• Unions to protest PP ‘intransigence’ in negotiating labour law changes
• Three-days of rallies, marches to culminate in Sunday demo in Madrid
As a majority of opposition deputies scored a symbolic victory in Spain’s Congress Tuesday, calling for the complete rescission of the “labour reform” law enacted in 2012 by the conservative Partido Popular (PP), the country’s largest labour federations have called their members out on the streets for three-days of sequenced protest rallies over the PP’s apparent intransigence to negotiate changes to the controversial law.
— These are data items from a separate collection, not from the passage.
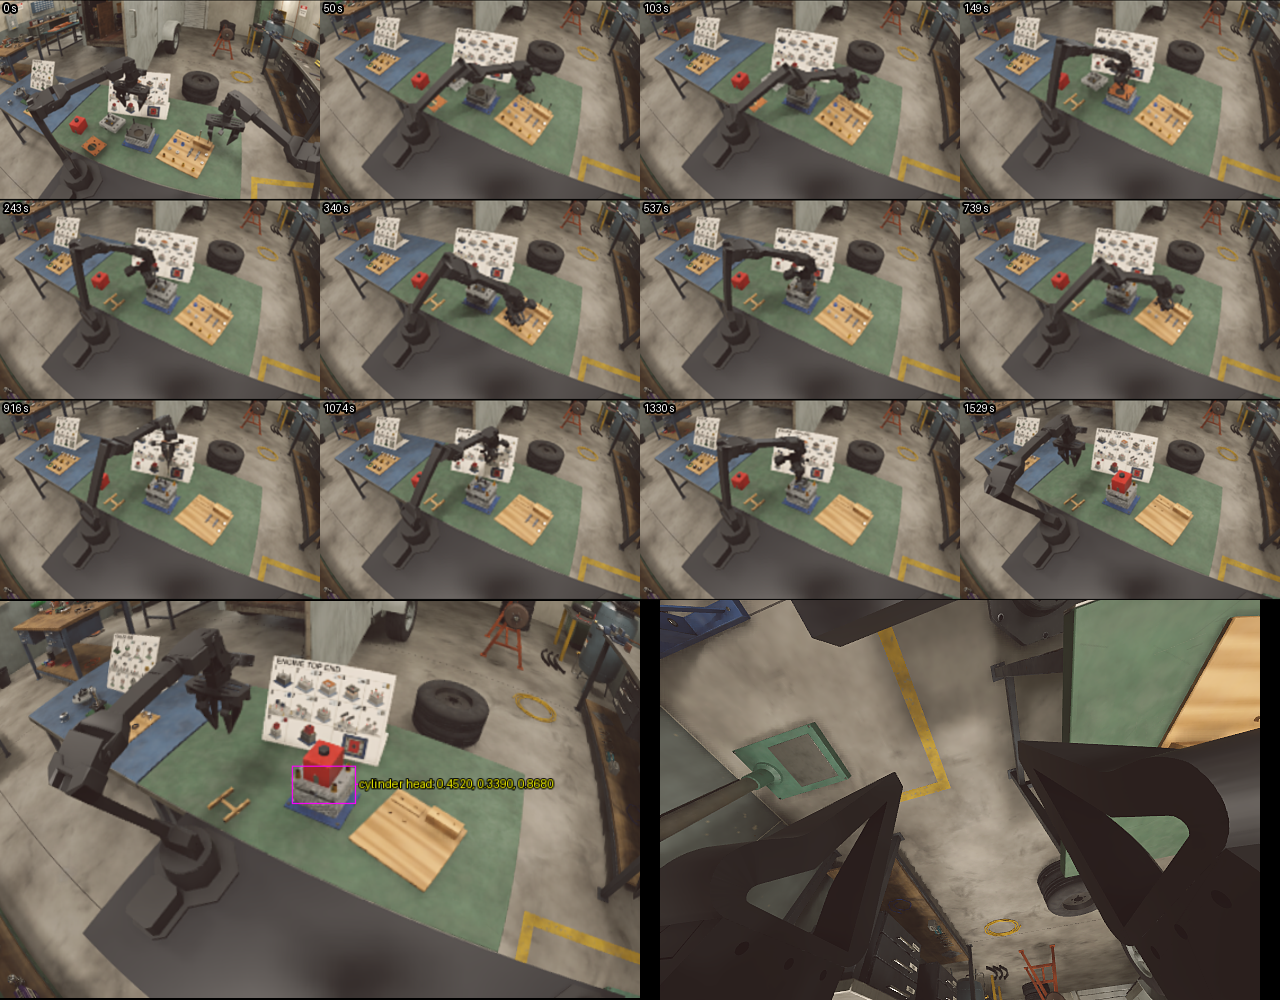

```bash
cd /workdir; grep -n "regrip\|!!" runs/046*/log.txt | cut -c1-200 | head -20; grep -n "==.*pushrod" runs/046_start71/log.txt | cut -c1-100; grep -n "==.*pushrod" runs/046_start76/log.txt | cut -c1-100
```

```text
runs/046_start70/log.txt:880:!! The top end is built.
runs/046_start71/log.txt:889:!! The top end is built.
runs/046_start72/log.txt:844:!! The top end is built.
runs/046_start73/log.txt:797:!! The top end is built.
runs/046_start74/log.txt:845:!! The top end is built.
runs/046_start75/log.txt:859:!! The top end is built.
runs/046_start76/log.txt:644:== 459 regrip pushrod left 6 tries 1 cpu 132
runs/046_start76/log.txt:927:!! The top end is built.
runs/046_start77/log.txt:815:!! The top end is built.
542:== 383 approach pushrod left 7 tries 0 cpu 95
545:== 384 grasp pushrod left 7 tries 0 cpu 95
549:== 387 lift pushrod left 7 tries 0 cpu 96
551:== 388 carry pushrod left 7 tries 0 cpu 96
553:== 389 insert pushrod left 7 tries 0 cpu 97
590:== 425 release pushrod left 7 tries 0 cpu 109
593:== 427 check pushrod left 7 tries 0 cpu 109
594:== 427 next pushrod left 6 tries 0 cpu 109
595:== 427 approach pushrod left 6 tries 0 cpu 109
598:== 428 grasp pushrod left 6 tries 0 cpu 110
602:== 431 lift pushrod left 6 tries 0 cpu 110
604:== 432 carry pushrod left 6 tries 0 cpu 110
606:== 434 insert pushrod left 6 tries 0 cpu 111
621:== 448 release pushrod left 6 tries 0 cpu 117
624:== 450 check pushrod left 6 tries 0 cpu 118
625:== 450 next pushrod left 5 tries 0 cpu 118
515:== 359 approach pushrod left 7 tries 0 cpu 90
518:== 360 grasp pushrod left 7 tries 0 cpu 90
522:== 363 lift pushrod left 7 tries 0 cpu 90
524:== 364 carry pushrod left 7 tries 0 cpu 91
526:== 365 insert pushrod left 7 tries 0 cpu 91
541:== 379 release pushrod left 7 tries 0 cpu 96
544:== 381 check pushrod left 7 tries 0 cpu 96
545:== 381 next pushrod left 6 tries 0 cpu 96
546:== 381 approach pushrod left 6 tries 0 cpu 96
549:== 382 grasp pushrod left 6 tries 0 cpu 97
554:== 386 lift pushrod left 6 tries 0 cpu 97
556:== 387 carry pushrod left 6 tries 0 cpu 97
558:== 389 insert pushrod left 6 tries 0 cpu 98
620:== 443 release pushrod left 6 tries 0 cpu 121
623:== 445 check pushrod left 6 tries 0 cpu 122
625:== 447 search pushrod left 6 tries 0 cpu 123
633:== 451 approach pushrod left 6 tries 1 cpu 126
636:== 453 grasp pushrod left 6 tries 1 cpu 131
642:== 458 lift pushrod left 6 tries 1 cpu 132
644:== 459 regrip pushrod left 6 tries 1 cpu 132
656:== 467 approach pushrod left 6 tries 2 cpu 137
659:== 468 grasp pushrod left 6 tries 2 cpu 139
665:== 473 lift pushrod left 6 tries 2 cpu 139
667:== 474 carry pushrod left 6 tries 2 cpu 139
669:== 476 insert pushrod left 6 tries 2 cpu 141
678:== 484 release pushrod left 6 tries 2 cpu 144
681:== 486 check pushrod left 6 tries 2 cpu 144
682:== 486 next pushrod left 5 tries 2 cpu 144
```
During a joint assembly of more than 1,500 delegates of the Unión General de Trabajadores (General Workers Union, UGT) and the Comisiones Obreras (Workers’ Commissions, CCOO), labour leaders announced they were upping the pressure on the PP to negotiate changes to the 2012 law, beginning with protest rallies on Thursday in front of government offices nationwide. On Friday, the protests will focus on government offices in the central Spanish region of Castilla-León and on Sunday the labour organisations have called for a massive march in the Spanish capital, Madrid.
Speaking to reporters following the joint meeting, the CCOO’s secretary of organization and outreach, Fernando Lezcano, said the labour unions are exasperated with what they say is a government attempt to “whitewash its image” through insignificant changes to the 2012 law, which was passed over the objections of all other parties by the absolute majority of PP deputies in the last session of Congress.
On Tuesday, a majority of deputies in the current Congress supported a resolution put forward by the Socialist party (PSOE) that calls for the complete rescinding of the 2012 law, paving the way for a showdown between the opposition and the governing party when measures to reform the labour law are expected to be introduced and debated in the lower house of Spain’s parliament.